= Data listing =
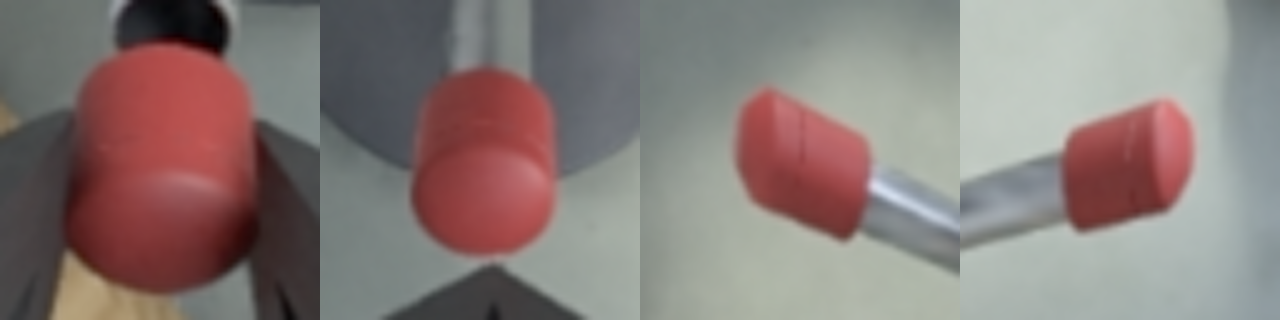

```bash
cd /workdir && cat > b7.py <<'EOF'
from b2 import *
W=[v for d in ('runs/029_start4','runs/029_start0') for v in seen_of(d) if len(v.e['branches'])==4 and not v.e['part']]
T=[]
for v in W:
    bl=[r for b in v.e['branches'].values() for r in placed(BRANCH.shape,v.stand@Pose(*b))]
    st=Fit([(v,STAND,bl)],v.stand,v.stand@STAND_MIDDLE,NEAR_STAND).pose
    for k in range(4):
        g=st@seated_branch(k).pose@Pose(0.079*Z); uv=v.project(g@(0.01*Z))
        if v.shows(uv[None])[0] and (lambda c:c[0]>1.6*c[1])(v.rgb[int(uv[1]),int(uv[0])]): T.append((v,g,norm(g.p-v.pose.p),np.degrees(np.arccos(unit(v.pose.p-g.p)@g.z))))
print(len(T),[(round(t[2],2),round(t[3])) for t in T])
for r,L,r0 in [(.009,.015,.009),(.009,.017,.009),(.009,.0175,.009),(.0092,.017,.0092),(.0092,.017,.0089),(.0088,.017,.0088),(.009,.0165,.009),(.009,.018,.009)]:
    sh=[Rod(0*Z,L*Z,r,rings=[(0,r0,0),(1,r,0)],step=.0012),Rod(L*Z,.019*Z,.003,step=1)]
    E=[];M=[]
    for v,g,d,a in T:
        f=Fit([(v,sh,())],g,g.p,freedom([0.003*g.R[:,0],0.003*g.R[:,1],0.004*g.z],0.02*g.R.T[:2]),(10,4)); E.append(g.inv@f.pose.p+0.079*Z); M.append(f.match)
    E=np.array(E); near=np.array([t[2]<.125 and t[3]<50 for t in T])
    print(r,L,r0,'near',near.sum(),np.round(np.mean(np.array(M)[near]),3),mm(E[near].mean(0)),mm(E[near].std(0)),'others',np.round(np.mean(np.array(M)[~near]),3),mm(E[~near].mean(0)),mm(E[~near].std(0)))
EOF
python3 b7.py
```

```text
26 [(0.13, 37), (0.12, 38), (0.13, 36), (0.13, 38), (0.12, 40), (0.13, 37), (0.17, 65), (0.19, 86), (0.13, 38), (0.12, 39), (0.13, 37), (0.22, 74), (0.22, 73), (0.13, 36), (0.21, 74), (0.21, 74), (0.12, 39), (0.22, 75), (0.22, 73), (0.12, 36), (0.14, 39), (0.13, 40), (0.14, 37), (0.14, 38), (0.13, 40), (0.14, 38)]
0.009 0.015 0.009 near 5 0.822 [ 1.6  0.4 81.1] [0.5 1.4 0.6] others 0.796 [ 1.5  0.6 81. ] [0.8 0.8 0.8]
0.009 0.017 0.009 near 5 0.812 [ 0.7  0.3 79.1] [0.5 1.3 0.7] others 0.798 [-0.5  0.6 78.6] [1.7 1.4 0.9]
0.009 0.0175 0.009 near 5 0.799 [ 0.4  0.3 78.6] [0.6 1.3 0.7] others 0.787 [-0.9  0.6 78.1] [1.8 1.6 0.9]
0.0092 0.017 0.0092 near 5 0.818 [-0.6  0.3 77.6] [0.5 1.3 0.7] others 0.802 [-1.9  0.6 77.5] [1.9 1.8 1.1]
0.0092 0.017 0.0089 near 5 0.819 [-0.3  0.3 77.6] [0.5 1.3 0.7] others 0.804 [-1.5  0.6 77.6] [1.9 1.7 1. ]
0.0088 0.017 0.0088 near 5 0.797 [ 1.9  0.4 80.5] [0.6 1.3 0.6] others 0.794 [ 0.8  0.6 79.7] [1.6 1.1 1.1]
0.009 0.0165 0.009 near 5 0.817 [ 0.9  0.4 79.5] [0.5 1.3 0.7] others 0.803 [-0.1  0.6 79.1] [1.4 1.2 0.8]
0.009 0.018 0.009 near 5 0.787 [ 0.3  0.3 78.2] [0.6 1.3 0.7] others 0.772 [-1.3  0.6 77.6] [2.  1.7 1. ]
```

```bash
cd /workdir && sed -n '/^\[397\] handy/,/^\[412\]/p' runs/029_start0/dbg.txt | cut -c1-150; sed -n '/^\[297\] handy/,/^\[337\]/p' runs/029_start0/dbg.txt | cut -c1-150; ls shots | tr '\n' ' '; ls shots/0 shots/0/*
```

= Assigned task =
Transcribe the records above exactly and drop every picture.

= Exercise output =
```bash
cd /workdir && cat > b7.py <<'EOF'
from b2 import *
W=[v for d in ('runs/029_start4','runs/029_start0') for v in seen_of(d) if len(v.e['branches'])==4 and not v.e['part']]
T=[]
for v in W:
    bl=[r for b in v.e['branches'].values() for r in placed(BRANCH.shape,v.stand@Pose(*b))]
    st=Fit([(v,STAND,bl)],v.stand,v.stand@STAND_MIDDLE,NEAR_STAND).pose
    for k in range(4):
        g=st@seated_branch(k).pose@Pose(0.079*Z); uv=v.project(g@(0.01*Z))
        if v.shows(uv[None])[0] and (lambda c:c[0]>1.6*c[1])(v.rgb[int(uv[1]),int(uv[0])]): T.append((v,g,norm(g.p-v.pose.p),np.degrees(np.arccos(unit(v.pose.p-g.p)@g.z))))
print(len(T),[(round(t[2],2),round(t[3])) for t in T])
for r,L,r0 in [(.009,.015,.009),(.009,.017,.009),(.009,.0175,.009),(.0092,.017,.0092),(.0092,.017,.0089),(.0088,.017,.0088),(.009,.0165,.009),(.009,.018,.009)]:
    sh=[Rod(0*Z,L*Z,r,rings=[(0,r0,0),(1,r,0)],step=.0012),Rod(L*Z,.019*Z,.003,step=1)]
    E=[];M=[]
    for v,g,d,a in T:
        f=Fit([(v,sh,())],g,g.p,freedom([0.003*g.R[:,0],0.003*g.R[:,1],0.004*g.z],0.02*g.R.T[:2]),(10,4)); E.append(g.inv@f.pose.p+0.079*Z); M.append(f.match)
    E=np.array(E); near=np.array([t[2]<.125 and t[3]<50 for t in T])
    print(r,L,r0,'near',near.sum(),np.round(np.mean(np.array(M)[near]),3),mm(E[near].mean(0)),mm(E[near].std(0)),'others',np.round(np.mean(np.array(M)[~near]),3),mm(E[~near].mean(0)),mm(E[~near].std(0)))
EOF
python3 b7.py
```

```text
26 [(0.13, 37), (0.12, 38), (0.13, 36), (0.13, 38), (0.12, 40), (0.13, 37), (0.17, 65), (0.19, 86), (0.13, 38), (0.12, 39), (0.13, 37), (0.22, 74), (0.22, 73), (0.13, 36), (0.21, 74), (0.21, 74), (0.12, 39), (0.22, 75), (0.22, 73), (0.12, 36), (0.14, 39), (0.13, 40), (0.14, 37), (0.14, 38), (0.13, 40), (0.14, 38)]
0.009 0.015 0.009 near 5 0.822 [ 1.6  0.4 81.1] [0.5 1.4 0.6] others 0.796 [ 1.5  0.6 81. ] [0.8 0.8 0.8]
0.009 0.017 0.009 near 5 0.812 [ 0.7  0.3 79.1] [0.5 1.3 0.7] others 0.798 [-0.5  0.6 78.6] [1.7 1.4 0.9]
0.009 0.0175 0.009 near 5 0.799 [ 0.4  0.3 78.6] [0.6 1.3 0.7] others 0.787 [-0.9  0.6 78.1] [1.8 1.6 0.9]
0.0092 0.017 0.0092 near 5 0.818 [-0.6  0.3 77.6] [0.5 1.3 0.7] others 0.802 [-1.9  0.6 77.5] [1.9 1.8 1.1]
0.0092 0.017 0.0089 near 5 0.819 [-0.3  0.3 77.6] [0.5 1.3 0.7] others 0.804 [-1.5  0.6 77.6] [1.9 1.7 1. ]
0.0088 0.017 0.0088 near 5 0.797 [ 1.9  0.4 80.5] [0.6 1.3 0.6] others 0.794 [ 0.8  0.6 79.7] [1.6 1.1 1.1]
0.009 0.0165 0.009 near 5 0.817 [ 0.9  0.4 79.5] [0.5 1.3 0.7] others 0.803 [-0.1  0.6 79.1] [1.4 1.2 0.8]
0.009 0.018 0.009 near 5 0.787 [ 0.3  0.3 78.2] [0.6 1.3 0.7] others 0.772 [-1.3  0.6 77.6] [2.  1.7 1. ]
```

```bash
cd /workdir && sed -n '/^\[397\] handy/,/^\[412\]/p' runs/029_start0/dbg.txt | cut -c1-150; sed -n '/^\[297\] handy/,/^\[337\]/p' runs/029_start0/dbg.txt | cut -c1-150; ls shots | tr '\n' ' '; ls shots/0 shots/0/*
```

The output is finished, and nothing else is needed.